Si Vox es, entre otras cosas, dialécticamente inescindible del independentismo que ha crecido en España en estas elecciones, y de la desorientación de izquierda y derecha moderadas para gestionar la crisis económica abatida sobre las clases medias, Teruel Existe es el síntoma de la incapacidad del estado de las autonomías para atender a la complejidad territorial del país.

Si el modelo autonómico, único en Europa, quiso permanecer abierto para adaptarlo a cada tiempo nuevo, la deslealtad de sus actores (el central y el periférico) ha generado una hedionda competencia entre territorios para conseguir (en unos) o zafarse (en otros) del corsé que significa el “café para todos”. El jacobino Alfonso Guerra, que dijo que a España no la conocería ni la madre que la parió tras la victoria socialista de 1982, atendió el AVE andaluz, pero olvidó construir una red ferroviaria que vertebrase el conjunto en todos sus rincones, como ha hecho, por ejemplo, Francia, a pesar de su contumaz centralismo. Y así hoy hay territorios cuya conexión es tan imposible que debería hacer sonrojar a quienes, con razón, reclaman corredores que faciliten el tráfico comercial competitivo que requiere el siglo XXI.

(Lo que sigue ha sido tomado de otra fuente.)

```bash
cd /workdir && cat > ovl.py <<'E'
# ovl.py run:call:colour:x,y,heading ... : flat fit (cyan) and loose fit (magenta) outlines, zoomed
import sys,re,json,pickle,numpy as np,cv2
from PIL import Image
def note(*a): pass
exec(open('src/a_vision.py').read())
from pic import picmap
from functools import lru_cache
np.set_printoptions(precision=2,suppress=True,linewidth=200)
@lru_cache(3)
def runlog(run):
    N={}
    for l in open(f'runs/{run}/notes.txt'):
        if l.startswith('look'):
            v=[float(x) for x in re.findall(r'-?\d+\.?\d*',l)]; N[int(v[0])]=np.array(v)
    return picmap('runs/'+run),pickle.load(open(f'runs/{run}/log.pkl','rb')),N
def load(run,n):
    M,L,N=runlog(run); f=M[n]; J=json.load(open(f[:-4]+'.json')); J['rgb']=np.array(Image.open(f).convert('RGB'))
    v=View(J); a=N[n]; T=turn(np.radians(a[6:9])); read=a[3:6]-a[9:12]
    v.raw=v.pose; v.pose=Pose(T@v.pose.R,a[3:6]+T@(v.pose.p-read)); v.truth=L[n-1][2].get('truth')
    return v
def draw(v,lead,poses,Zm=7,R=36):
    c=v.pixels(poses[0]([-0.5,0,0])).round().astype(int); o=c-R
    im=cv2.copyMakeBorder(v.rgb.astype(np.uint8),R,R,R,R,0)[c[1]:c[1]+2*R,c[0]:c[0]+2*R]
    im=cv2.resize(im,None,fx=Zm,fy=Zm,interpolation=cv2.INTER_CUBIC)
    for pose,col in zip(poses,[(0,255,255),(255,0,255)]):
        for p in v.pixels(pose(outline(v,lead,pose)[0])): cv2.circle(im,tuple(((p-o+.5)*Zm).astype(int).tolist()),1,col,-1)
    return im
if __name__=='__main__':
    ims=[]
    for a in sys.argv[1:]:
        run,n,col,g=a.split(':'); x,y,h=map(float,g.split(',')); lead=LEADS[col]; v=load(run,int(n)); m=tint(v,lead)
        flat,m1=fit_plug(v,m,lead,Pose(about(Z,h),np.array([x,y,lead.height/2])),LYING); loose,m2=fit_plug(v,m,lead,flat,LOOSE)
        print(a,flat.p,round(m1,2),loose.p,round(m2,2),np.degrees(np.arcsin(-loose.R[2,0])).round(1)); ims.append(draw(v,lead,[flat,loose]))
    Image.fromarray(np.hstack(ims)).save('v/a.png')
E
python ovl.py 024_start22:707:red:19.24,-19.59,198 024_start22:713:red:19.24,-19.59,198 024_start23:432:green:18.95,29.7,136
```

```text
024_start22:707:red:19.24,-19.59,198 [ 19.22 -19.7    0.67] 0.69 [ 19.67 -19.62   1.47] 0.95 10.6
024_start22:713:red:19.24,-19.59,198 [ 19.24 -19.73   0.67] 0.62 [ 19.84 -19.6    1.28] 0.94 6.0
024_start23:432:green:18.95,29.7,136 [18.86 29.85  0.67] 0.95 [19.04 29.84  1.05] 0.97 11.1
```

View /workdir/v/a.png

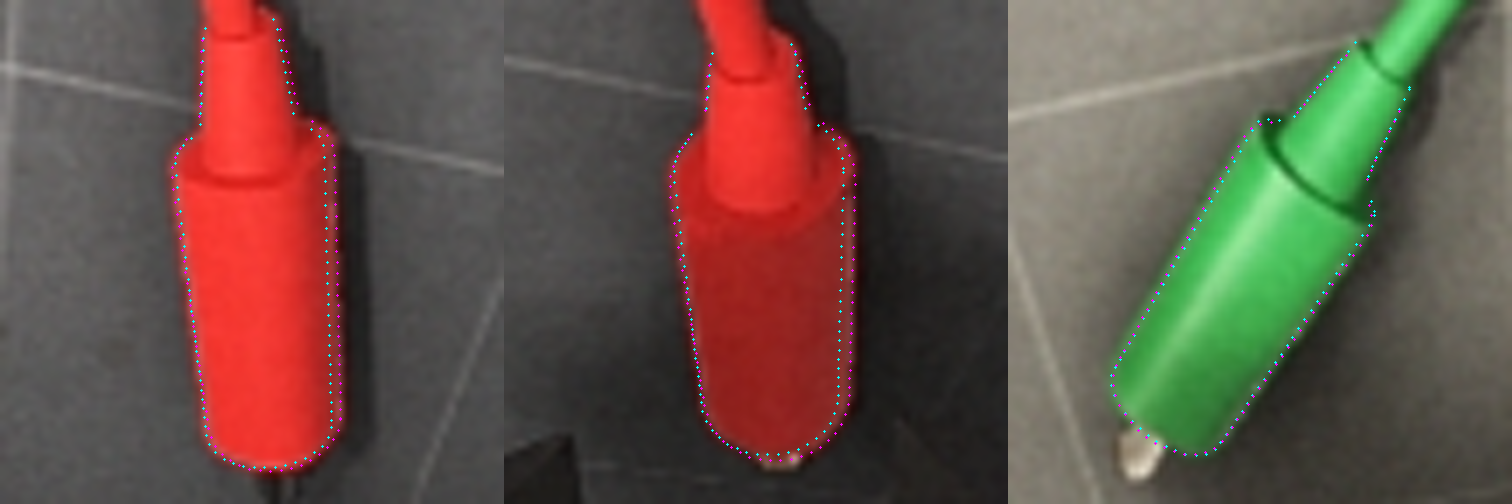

Teruel Existe es el síntoma de la incapacidad del estado de las autonomías para atender a la complejidad territorial del país

“Teruel existe” es una frase que puede acabar teniendo tantos sujetos como provincias españolas se encuentran abandonadas a su suerte. Podría decirse que esa situación es responsabilidad de sus respectivas comunidades autónomas, pero habría que añadir que el autogobierno regional no lo puede todo y que en su interior también opera, aunque sea a pequeña escala, el centralismo (lo saben bien en Catalunya las provincias que aún no son, y quizás no lo sean nunca, de la enjundia de la metrópoli barcelonesa). Algunas operaciones, como la vertebración territorial de las infraestructuras, sean éstas de comunicación o energéticas, requieren tal altura de miras, que desde muy arriba deben ser observadas y concebidas para que perduren más allá de los concretos y contingentes gobernantes. Y no vale decir que las infraestructuras se ponen donde se necesitan, porque también las realidades nacen y crecen si las infraestructuras existen. Eso u optar por abandonar toda batalla por cohesión territorial, generar dos o tres metrópolis capaces de competir en el tapete geopolítico internacional y rodearlas de unos extensos parques temáticos de agradable paisaje y reconfortante gastronomía.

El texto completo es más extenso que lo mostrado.